Buffering issues addressed

  1. Overshoot (fixes Avoid reading beyond the IEND chunk #531): Standard BufReader can overshoot and read past the IEND chunk boundary. This fix is needed to support decoding concatenated images from a single stream (simulated in Skia's Codec_end test), where the stream must be left positioned exactly at the end of the first image's IEND chunk for subsequent decodes to work.
  2. Blocking reads from pipe-like inputs: When decoding PNGs from blocking, non-seekable inputs (like pipes), standard buffering (e.g., standard BufReader's 8KB refills) causes JNI/Skia layers to greedily request more bytes. Once the PNG data is fully consumed, the JNI loop calls read() again to satisfy the remaining buffer capacity, causing it to block indefinitely. This is highlighted by a timeout failure in AOSP CTS testDecodePngFromPipe test.

Seek vs limited reads approach

Although issue 1 (overshoot) could theoretically be resolved by seeking backward to the correct boundary after a read that's too wide, this approach does not seem adequate for issue 2 because pipes are not genuinely seekable.

The AOSP CTS test deadlock occurs because the main test thread retains an open reference to the pipe's writeFd even after the writeThread closes the FileOutputStream, preventing the pipe from naturally closing and returning EOF. Theoretically, we could fix the test by closing writeFd in the main thread, but that would only hide a deeper production issue: if a standard decoder eagerly over-reads on an open, blocking stream (where the writer remains alive), the read blocks the entire decode thread indefinitely even after the image has been fully received.
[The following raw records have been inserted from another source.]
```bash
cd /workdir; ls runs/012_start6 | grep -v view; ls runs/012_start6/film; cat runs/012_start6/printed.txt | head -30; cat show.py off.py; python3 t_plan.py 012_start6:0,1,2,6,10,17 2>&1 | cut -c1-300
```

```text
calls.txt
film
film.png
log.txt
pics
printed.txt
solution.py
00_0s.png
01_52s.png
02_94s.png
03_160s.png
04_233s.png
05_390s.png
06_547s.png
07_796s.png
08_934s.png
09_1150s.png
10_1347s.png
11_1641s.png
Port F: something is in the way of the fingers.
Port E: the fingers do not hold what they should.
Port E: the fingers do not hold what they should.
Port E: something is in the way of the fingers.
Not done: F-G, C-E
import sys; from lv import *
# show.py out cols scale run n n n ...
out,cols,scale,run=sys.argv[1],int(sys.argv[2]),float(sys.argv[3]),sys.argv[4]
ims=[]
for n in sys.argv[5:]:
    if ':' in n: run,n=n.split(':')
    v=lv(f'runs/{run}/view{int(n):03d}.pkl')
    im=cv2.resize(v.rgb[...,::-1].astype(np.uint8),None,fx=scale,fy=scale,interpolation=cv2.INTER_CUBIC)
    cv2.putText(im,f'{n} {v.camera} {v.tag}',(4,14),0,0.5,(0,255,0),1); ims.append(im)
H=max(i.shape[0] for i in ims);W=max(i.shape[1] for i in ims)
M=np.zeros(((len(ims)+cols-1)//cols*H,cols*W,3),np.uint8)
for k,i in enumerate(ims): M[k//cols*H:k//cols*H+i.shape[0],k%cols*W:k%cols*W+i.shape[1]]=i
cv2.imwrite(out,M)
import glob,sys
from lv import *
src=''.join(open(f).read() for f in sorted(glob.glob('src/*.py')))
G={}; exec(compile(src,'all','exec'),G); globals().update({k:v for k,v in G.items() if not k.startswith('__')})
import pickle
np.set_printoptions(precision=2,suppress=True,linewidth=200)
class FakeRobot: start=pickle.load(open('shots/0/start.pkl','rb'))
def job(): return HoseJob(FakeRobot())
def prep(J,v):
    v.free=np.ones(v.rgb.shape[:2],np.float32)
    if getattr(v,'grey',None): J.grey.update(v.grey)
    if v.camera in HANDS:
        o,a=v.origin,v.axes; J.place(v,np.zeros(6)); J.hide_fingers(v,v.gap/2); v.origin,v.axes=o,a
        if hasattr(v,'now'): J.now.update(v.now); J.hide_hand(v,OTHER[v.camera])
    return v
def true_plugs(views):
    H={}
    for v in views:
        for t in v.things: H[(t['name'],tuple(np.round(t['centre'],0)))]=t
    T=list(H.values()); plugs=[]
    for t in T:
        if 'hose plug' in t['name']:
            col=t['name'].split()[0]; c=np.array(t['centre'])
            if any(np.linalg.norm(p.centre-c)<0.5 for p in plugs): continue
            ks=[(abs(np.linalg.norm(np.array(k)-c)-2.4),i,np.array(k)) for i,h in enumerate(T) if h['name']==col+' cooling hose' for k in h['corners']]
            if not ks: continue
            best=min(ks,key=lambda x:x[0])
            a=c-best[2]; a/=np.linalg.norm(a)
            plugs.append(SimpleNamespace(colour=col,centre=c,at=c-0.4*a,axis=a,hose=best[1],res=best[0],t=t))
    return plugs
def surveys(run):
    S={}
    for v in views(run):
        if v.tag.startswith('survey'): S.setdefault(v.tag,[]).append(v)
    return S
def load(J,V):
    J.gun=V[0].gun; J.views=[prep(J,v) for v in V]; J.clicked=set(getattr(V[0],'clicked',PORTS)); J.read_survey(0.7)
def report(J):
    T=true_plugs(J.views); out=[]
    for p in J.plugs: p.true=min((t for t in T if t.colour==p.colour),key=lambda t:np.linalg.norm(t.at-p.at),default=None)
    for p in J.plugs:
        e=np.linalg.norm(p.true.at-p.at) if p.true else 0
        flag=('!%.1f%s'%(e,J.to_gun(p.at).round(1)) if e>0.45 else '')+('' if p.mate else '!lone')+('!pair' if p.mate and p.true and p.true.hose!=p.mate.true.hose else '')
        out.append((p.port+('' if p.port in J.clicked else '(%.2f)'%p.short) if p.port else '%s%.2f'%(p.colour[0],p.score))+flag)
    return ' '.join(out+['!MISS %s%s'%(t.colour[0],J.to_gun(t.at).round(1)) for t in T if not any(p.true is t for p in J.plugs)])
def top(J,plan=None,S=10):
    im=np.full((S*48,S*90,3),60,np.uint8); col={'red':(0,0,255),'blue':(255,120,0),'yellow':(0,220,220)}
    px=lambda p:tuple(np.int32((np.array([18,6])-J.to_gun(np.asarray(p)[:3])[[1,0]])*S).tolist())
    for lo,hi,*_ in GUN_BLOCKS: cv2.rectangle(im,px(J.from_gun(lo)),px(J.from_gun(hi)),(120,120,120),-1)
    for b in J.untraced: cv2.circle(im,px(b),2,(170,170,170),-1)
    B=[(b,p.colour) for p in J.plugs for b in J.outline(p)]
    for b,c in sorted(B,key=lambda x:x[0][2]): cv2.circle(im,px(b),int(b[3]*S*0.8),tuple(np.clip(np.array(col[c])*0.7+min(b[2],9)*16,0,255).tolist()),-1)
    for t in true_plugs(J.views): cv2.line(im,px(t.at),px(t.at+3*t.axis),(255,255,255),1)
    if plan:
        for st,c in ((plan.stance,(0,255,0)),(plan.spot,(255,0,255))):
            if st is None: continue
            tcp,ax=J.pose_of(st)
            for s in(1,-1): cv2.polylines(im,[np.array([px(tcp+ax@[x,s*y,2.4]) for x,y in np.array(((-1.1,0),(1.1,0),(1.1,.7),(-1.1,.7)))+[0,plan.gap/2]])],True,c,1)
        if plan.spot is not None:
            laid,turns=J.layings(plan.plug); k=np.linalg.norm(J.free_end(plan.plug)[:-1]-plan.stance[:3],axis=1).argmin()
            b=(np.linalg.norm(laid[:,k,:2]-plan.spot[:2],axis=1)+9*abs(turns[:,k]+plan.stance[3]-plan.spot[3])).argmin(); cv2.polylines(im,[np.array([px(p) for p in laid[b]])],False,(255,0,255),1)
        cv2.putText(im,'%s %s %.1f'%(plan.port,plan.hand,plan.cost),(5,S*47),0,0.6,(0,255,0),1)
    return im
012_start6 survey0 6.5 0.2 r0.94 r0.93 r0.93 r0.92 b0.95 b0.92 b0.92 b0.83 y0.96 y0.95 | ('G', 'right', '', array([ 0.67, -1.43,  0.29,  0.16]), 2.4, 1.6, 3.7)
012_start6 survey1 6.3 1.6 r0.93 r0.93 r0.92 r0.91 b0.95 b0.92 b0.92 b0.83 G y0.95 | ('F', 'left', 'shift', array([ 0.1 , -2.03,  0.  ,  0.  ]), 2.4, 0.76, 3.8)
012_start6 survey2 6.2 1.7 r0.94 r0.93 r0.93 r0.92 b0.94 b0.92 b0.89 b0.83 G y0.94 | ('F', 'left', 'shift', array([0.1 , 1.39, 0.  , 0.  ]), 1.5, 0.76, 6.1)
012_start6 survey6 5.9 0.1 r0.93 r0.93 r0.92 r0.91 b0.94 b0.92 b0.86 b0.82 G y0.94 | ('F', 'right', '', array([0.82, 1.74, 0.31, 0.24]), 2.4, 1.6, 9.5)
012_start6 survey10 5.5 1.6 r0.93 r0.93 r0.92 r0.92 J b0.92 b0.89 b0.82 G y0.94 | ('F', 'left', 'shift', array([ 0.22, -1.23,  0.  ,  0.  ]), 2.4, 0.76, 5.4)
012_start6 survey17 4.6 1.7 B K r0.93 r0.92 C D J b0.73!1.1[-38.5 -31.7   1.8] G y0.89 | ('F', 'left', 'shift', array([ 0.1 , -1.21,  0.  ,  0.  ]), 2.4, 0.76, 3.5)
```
To address both issues with a single solution, a limited buffering approach is implemented that limits reads at the dynamic state boundary, and the currently unused Seek bound is removed.

How it's achieved

  • Introduced a new public trait LimitBufRead that abstracts controlled buffering, replacing the generic BufRead bound on Decoder and Reader in a backwards-compatible manner. The trait is designed without sealed constraints to potentially be implementable by downstream callers (e.g., potentially a future SkStream integration).
  • Exposes LimitBufReader wrapper which restricts buffer refills to the bytes expected by the decoder state machine.
  • Added expected_read_limit to StreamingDecoder to calculate expected bytes dynamically.
  • Added regression tests in tests/limit_buf_read.rs verifying concatenated stream decodes and eager-buffered blocking source handling (via BlockOnLimit simulating blocking buffering wrappers).

Testing

To verify the correctness of the new LimitBufRead usage and LimitBufReader APIs, I have run all existing integration and unit tests by replacing the BufReaders with LimitBufReader, and wrapping the Cursors in LimitBufReader. All tests passed successfully.

Benchmarks

Additionally, I ran the decoder criterion benchmark suite across four distinct configurations to collect comparative metrics:

  1. Memory standard (Cursor<&[u8]>)
  2. Memory limit (Cursor<&[u8]> wrapped in a LimitBufReader)
  3. File standard (File wrapped in a BufReader)
  4. File limit (File wrapped in a LimitBufReader)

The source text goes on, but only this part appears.